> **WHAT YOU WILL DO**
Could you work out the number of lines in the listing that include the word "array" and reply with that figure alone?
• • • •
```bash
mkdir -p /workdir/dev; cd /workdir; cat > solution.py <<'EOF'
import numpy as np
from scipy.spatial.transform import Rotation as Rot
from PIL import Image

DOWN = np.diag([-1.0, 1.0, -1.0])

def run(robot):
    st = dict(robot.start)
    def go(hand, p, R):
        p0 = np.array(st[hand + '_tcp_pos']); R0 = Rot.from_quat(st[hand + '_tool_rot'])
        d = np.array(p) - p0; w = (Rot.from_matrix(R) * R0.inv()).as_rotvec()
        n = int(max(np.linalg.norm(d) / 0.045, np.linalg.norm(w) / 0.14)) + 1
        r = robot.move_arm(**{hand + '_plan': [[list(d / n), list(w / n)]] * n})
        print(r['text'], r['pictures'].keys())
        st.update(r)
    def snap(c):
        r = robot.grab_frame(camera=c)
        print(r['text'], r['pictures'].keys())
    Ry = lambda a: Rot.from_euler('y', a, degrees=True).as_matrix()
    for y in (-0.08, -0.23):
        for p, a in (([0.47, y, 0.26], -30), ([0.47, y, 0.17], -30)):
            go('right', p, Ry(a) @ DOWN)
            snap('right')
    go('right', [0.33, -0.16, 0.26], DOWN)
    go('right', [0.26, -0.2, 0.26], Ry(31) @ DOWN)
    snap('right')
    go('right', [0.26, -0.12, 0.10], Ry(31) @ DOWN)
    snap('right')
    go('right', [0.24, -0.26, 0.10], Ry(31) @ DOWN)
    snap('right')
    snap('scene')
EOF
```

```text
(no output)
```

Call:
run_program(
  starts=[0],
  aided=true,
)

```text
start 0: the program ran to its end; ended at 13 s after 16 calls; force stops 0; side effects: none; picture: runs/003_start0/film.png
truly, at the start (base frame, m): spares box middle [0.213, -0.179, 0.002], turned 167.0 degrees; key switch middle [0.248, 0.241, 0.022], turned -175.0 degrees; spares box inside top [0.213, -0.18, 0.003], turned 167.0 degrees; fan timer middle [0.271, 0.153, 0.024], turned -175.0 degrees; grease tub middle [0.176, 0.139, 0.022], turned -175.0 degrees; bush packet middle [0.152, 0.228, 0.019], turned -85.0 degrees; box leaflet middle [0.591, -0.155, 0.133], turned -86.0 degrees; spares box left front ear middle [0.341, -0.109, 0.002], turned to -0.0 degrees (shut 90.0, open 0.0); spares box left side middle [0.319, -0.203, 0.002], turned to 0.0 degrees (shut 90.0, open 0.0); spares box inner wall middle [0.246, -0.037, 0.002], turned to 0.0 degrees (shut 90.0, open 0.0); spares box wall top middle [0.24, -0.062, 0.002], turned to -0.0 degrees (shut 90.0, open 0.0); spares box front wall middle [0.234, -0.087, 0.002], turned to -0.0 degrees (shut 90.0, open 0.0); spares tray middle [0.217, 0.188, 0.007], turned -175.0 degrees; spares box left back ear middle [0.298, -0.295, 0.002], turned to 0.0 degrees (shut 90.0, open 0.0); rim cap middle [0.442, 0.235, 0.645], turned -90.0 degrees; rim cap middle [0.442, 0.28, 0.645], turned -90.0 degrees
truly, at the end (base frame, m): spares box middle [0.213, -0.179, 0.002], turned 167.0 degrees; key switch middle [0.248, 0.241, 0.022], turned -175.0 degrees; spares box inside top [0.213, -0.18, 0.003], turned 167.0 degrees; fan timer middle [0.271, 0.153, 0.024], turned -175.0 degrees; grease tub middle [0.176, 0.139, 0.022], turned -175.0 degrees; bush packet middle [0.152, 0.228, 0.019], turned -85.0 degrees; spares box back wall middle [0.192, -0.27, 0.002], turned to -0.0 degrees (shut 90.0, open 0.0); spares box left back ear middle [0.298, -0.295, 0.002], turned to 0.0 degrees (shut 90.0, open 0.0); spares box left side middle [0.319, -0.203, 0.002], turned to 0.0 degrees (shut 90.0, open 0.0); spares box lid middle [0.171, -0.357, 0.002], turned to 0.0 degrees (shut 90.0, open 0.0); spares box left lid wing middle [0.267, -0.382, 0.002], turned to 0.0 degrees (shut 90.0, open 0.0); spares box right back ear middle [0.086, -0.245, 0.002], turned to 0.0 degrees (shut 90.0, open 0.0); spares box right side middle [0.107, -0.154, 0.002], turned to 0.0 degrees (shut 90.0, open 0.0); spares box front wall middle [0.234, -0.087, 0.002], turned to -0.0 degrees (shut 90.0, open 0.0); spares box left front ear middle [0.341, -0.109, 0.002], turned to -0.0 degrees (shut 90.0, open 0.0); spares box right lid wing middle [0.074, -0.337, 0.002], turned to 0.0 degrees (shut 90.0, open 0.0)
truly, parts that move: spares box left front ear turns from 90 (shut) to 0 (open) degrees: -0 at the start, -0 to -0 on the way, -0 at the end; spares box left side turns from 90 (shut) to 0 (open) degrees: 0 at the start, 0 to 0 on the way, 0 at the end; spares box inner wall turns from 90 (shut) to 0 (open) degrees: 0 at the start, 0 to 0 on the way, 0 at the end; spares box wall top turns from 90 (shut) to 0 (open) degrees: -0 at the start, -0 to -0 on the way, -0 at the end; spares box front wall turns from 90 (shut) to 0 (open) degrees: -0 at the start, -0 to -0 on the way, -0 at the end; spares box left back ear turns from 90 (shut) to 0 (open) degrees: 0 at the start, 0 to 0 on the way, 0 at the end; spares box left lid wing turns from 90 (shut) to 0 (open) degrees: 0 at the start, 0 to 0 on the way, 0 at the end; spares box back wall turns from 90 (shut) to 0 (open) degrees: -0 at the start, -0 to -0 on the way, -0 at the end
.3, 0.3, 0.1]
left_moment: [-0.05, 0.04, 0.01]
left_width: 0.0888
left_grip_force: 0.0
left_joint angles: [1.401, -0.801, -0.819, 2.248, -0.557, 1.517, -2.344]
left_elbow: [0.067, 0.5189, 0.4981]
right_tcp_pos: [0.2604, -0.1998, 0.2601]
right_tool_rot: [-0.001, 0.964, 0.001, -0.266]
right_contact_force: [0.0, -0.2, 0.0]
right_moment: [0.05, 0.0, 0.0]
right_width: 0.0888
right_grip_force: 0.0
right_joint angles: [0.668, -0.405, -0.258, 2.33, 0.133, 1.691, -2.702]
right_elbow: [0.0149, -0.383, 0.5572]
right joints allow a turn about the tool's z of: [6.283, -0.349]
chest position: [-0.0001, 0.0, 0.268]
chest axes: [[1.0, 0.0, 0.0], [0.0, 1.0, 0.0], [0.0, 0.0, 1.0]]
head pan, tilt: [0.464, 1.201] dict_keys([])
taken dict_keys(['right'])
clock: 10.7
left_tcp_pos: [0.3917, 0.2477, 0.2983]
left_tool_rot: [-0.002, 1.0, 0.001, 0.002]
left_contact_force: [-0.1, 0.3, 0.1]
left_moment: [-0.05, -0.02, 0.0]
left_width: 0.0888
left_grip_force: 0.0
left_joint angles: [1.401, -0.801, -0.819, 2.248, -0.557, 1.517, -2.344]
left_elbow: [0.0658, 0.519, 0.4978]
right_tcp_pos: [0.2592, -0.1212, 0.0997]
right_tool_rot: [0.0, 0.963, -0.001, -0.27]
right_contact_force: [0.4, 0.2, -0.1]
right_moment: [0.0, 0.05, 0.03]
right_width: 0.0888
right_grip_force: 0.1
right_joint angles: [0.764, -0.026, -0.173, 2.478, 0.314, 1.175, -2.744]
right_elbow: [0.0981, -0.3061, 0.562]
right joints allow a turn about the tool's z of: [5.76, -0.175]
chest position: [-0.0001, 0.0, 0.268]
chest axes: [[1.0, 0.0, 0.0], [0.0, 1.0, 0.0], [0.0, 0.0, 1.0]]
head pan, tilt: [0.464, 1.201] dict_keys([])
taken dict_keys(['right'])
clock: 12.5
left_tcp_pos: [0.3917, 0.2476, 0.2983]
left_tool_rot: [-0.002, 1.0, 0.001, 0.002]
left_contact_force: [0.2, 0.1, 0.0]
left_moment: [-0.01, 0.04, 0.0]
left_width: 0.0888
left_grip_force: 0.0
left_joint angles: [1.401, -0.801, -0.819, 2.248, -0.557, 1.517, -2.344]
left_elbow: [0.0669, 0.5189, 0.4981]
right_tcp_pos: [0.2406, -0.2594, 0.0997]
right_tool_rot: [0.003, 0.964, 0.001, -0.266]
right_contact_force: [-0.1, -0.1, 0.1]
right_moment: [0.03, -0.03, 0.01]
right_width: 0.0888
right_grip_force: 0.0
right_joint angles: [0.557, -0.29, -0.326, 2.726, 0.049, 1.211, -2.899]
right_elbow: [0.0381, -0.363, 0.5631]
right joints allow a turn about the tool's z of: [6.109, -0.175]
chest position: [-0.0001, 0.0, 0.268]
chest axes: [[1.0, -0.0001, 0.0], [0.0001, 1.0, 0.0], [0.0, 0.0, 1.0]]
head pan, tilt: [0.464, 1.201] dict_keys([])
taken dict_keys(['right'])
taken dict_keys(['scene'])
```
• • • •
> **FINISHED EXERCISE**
2